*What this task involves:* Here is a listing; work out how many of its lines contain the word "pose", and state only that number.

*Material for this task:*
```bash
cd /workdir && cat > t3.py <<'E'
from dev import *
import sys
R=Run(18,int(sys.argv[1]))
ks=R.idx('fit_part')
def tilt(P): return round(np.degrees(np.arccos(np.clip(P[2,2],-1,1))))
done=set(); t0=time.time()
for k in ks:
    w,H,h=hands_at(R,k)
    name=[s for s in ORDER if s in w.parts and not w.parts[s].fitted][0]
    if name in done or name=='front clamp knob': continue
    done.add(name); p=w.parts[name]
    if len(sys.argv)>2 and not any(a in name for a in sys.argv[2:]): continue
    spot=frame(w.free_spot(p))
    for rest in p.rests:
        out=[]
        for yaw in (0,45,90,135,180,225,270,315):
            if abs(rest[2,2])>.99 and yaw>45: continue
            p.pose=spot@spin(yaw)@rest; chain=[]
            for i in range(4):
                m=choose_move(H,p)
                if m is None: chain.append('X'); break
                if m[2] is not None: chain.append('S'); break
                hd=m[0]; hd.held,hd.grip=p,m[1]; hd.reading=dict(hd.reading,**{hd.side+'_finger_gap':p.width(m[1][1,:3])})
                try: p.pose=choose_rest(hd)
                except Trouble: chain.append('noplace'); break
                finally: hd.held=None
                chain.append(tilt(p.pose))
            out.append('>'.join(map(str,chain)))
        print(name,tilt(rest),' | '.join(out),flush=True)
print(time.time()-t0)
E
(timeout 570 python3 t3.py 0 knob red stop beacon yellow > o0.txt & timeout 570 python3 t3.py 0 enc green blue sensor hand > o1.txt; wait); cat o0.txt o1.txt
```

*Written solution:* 3